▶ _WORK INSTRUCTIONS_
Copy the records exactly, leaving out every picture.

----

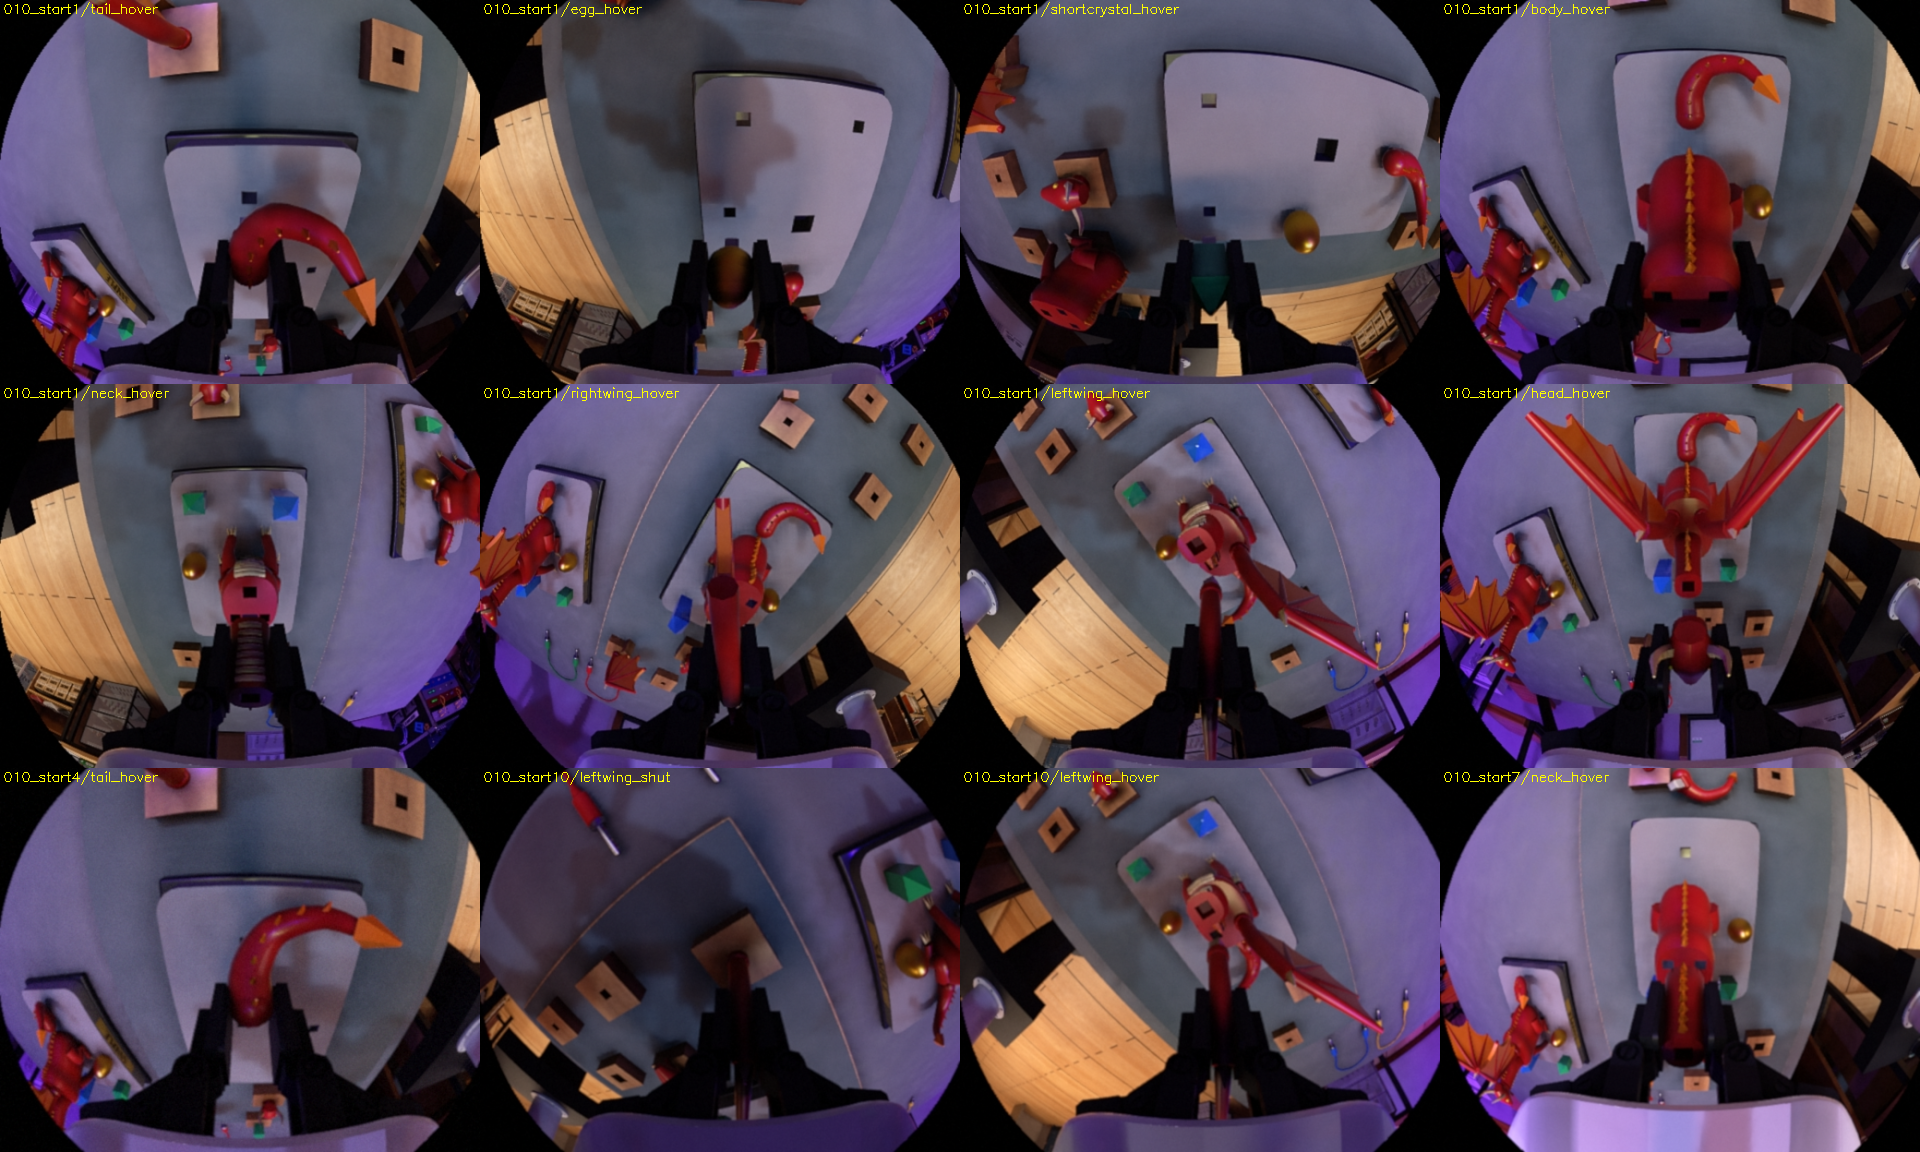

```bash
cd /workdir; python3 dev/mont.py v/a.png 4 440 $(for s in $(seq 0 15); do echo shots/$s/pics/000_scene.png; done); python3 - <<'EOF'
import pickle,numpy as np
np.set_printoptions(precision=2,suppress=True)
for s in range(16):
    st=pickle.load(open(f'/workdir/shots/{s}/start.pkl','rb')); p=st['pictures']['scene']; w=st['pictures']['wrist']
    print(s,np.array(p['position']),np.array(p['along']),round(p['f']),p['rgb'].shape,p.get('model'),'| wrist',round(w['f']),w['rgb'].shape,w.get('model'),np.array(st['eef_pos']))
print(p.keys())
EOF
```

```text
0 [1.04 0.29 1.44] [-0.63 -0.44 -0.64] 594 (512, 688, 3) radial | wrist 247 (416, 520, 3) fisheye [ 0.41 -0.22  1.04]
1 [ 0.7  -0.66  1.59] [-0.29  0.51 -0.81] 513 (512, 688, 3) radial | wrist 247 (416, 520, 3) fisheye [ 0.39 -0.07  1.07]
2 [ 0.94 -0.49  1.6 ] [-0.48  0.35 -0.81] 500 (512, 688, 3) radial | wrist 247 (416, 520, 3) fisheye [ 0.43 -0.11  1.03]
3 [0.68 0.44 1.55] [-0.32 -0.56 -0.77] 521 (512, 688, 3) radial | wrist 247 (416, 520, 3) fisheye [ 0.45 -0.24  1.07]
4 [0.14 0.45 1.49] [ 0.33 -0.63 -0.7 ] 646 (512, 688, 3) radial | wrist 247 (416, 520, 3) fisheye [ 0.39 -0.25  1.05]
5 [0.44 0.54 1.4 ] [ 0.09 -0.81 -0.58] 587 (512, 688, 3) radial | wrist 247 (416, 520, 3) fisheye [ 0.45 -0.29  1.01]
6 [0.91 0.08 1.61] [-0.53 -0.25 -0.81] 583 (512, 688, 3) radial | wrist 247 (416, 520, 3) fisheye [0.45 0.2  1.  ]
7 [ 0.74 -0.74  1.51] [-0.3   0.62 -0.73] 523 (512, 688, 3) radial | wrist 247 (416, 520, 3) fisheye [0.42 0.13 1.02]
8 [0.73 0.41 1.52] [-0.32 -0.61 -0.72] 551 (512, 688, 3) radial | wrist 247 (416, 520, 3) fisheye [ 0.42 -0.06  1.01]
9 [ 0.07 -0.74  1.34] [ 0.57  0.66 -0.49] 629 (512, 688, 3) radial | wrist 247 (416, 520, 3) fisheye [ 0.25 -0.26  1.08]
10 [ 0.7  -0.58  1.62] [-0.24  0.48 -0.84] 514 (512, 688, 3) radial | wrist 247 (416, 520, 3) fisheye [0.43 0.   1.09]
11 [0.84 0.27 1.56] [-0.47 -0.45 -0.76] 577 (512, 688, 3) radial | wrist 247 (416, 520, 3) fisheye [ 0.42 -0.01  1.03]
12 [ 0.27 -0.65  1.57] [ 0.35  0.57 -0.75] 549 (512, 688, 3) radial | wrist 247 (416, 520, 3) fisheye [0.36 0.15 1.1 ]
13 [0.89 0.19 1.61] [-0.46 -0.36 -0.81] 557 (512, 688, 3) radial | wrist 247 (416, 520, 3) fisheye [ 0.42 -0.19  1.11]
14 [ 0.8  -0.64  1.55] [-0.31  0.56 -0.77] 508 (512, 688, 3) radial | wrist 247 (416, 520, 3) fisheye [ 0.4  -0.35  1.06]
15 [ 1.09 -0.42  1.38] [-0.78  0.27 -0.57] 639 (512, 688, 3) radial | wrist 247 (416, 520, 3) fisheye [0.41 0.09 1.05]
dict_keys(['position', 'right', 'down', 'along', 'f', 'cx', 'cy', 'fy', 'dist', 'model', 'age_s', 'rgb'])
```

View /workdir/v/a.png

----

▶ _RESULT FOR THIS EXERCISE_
```bash
cd /workdir; python3 dev/mont.py v/a.png 4 440 $(for s in $(seq 0 15); do echo shots/$s/pics/000_scene.png; done); python3 - <<'EOF'
import pickle,numpy as np
np.set_printoptions(precision=2,suppress=True)
for s in range(16):
    st=pickle.load(open(f'/workdir/shots/{s}/start.pkl','rb')); p=st['pictures']['scene']; w=st['pictures']['wrist']
    print(s,np.array(p['position']),np.array(p['along']),round(p['f']),p['rgb'].shape,p.get('model'),'| wrist',round(w['f']),w['rgb'].shape,w.get('model'),np.array(st['eef_pos']))
print(p.keys())
EOF
```

```text
0 [1.04 0.29 1.44] [-0.63 -0.44 -0.64] 594 (512, 688, 3) radial | wrist 247 (416, 520, 3) fisheye [ 0.41 -0.22  1.04]
1 [ 0.7  -0.66  1.59] [-0.29  0.51 -0.81] 513 (512, 688, 3) radial | wrist 247 (416, 520, 3) fisheye [ 0.39 -0.07  1.07]
2 [ 0.94 -0.49  1.6 ] [-0.48  0.35 -0.81] 500 (512, 688, 3) radial | wrist 247 (416, 520, 3) fisheye [ 0.43 -0.11  1.03]
3 [0.68 0.44 1.55] [-0.32 -0.56 -0.77] 521 (512, 688, 3) radial | wrist 247 (416, 520, 3) fisheye [ 0.45 -0.24  1.07]
4 [0.14 0.45 1.49] [ 0.33 -0.63 -0.7 ] 646 (512, 688, 3) radial | wrist 247 (416, 520, 3) fisheye [ 0.39 -0.25  1.05]
5 [0.44 0.54 1.4 ] [ 0.09 -0.81 -0.58] 587 (512, 688, 3) radial | wrist 247 (416, 520, 3) fisheye [ 0.45 -0.29  1.01]
6 [0.91 0.08 1.61] [-0.53 -0.25 -0.81] 583 (512, 688, 3) radial | wrist 247 (416, 520, 3) fisheye [0.45 0.2  1.  ]
7 [ 0.74 -0.74  1.51] [-0.3   0.62 -0.73] 523 (512, 688, 3) radial | wrist 247 (416, 520, 3) fisheye [0.42 0.13 1.02]
8 [0.73 0.41 1.52] [-0.32 -0.61 -0.72] 551 (512, 688, 3) radial | wrist 247 (416, 520, 3) fisheye [ 0.42 -0.06  1.01]
9 [ 0.07 -0.74  1.34] [ 0.57  0.66 -0.49] 629 (512, 688, 3) radial | wrist 247 (416, 520, 3) fisheye [ 0.25 -0.26  1.08]
10 [ 0.7  -0.58  1.62] [-0.24  0.48 -0.84] 514 (512, 688, 3) radial | wrist 247 (416, 520, 3) fisheye [0.43 0.   1.09]
11 [0.84 0.27 1.56] [-0.47 -0.45 -0.76] 577 (512, 688, 3) radial | wrist 247 (416, 520, 3) fisheye [ 0.42 -0.01  1.03]
12 [ 0.27 -0.65  1.57] [ 0.35  0.57 -0.75] 549 (512, 688, 3) radial | wrist 247 (416, 520, 3) fisheye [0.36 0.15 1.1 ]
13 [0.89 0.19 1.61] [-0.46 -0.36 -0.81] 557 (512, 688, 3) radial | wrist 247 (416, 520, 3) fisheye [ 0.42 -0.19  1.11]
14 [ 0.8  -0.64  1.55] [-0.31  0.56 -0.77] 508 (512, 688, 3) radial | wrist 247 (416, 520, 3) fisheye [ 0.4  -0.35  1.06]
15 [ 1.09 -0.42  1.38] [-0.78  0.27 -0.57] 639 (512, 688, 3) radial | wrist 247 (416, 520, 3) fisheye [0.41 0.09 1.05]
dict_keys(['position', 'right', 'down', 'along', 'f', 'cx', 'cy', 'fy', 'dist', 'model', 'age_s', 'rgb'])
```

View /workdir/v/a.png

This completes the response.